Wednesday, April 3, 2013

Missed the final Knowledge Exchange Seminar on quality in social media research? Not to fear, read on to feel like you were near!
Emerging methodologies always, and quite rightly, face scrutiny and sometimes scepticism in relation to their rigour. The challenges for social media research methods are similar to those faced by qualitative research two decades ago: demonstrating the complementary value of new methods to those to whom it may appear a threat. Our final Knowledge Exchange Seminar discussing quality took place in this context and the following provides a flavour of the key discussions.
Is it a new method or a new paradigm? Can we apply existing principles or do we need new standards? These were the overarching questions of the day. Epistemologically, the data are different; methodologically, the sample is different. We also know from KES3 that the ethical questions also require new thinking.
Yet while all of this is different, participants at our event were keen to stress that we can approach these issues using what we already know, drawing upon generic principles we apply to all social research. So, ensure we are question-led and don’t fetishize the method – just because social media can be easier and cheaper, only use it where it is appropriate. In fact, if it’s just being used because it’s easy, it’s probably not being done well.

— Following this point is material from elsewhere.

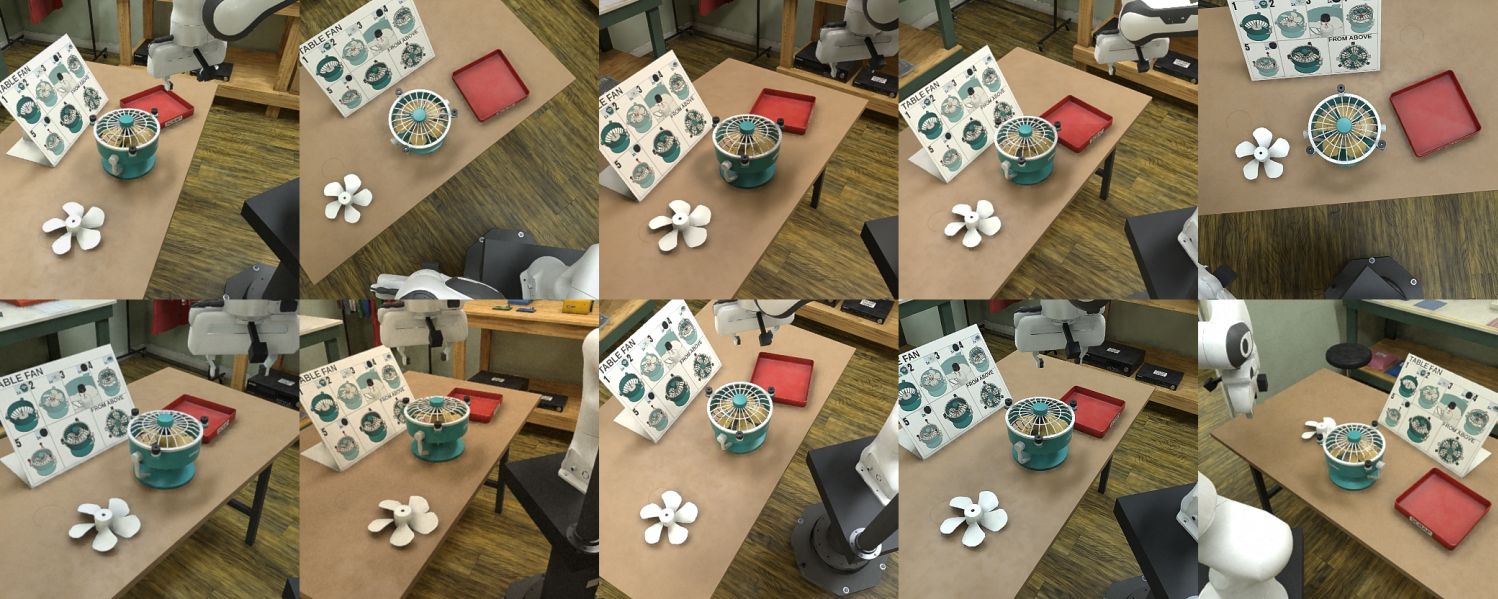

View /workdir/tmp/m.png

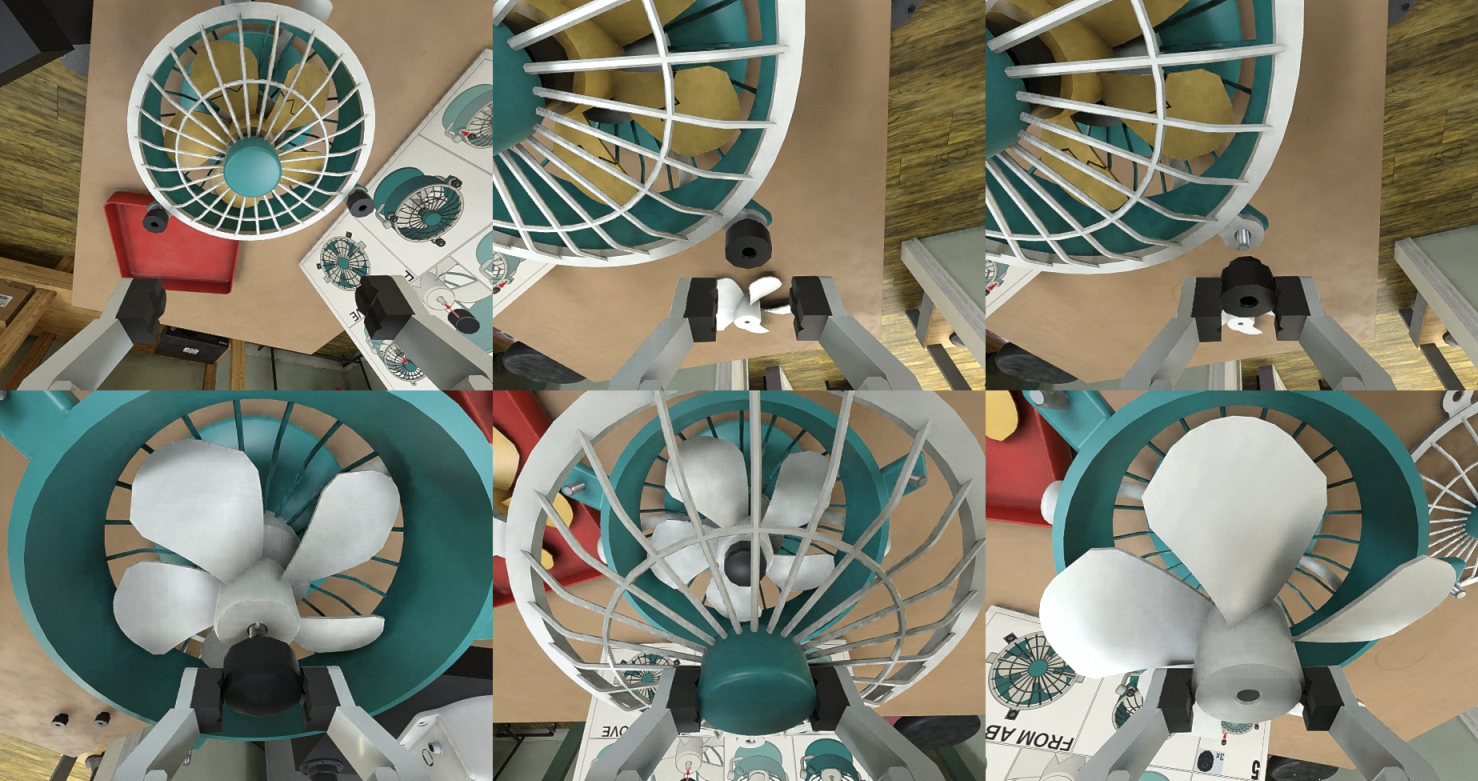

And this brings me on the next important point to emerge. Social media research is a discipline in its own right and a heterogeneous one. It requires specific skills to collect and manipulate the data and real expertise in interpreting the data and, where possible, drawing wider inferences. And it is not all about Twitter or all about scraping. Researchers are collecting data from all sorts of social media sources and analysing volume, meta-data, content, connections and much more.
Out of this, however, there was a strong sense that there needs to be a shared understanding or guidelines about when it’s appropriate and when it not. We can use some general principles to understand this, but we also need empirical testing and experimentation to help this understanding evolve. When we make decisions on mode in a social survey or sample characteristics for a purposive qualitative sample, we draw on a whole host of methodological best practice built up, tested and refined over decades - this network provides a great opportunity for us to do that for social media.
Given nascent nature of this discipline then, we need not to focus on (though continue to acknowledge) potential weaknesses and limitations. People doing social media research are doing pioneering work. At our event, these pioneers weren’t predicting the demise of traditional methods such as the social survey. They were trying to work out what social media research can add to our existing set of methodological tools and what research problems may be better tackled by social media methods.
So the message is really to keep innovating and learning as there remains a lot we still don’t know. We don’t know enough about online behaviour – who does what, where, how and why –how different people are to their offline persona and how these blur and overlap. This is important if we see social media research having the capacity to say something about the offline. And beyond this epistemological question, we are also still experimenting with the best ways to tackle the problems of sampling, data quality and analysis that any method faces. But we can be open about tackling these challenges and welcome the scrutiny as a discipline of collaborative and continuous improvement. Keep using the network members and resources to make this happen!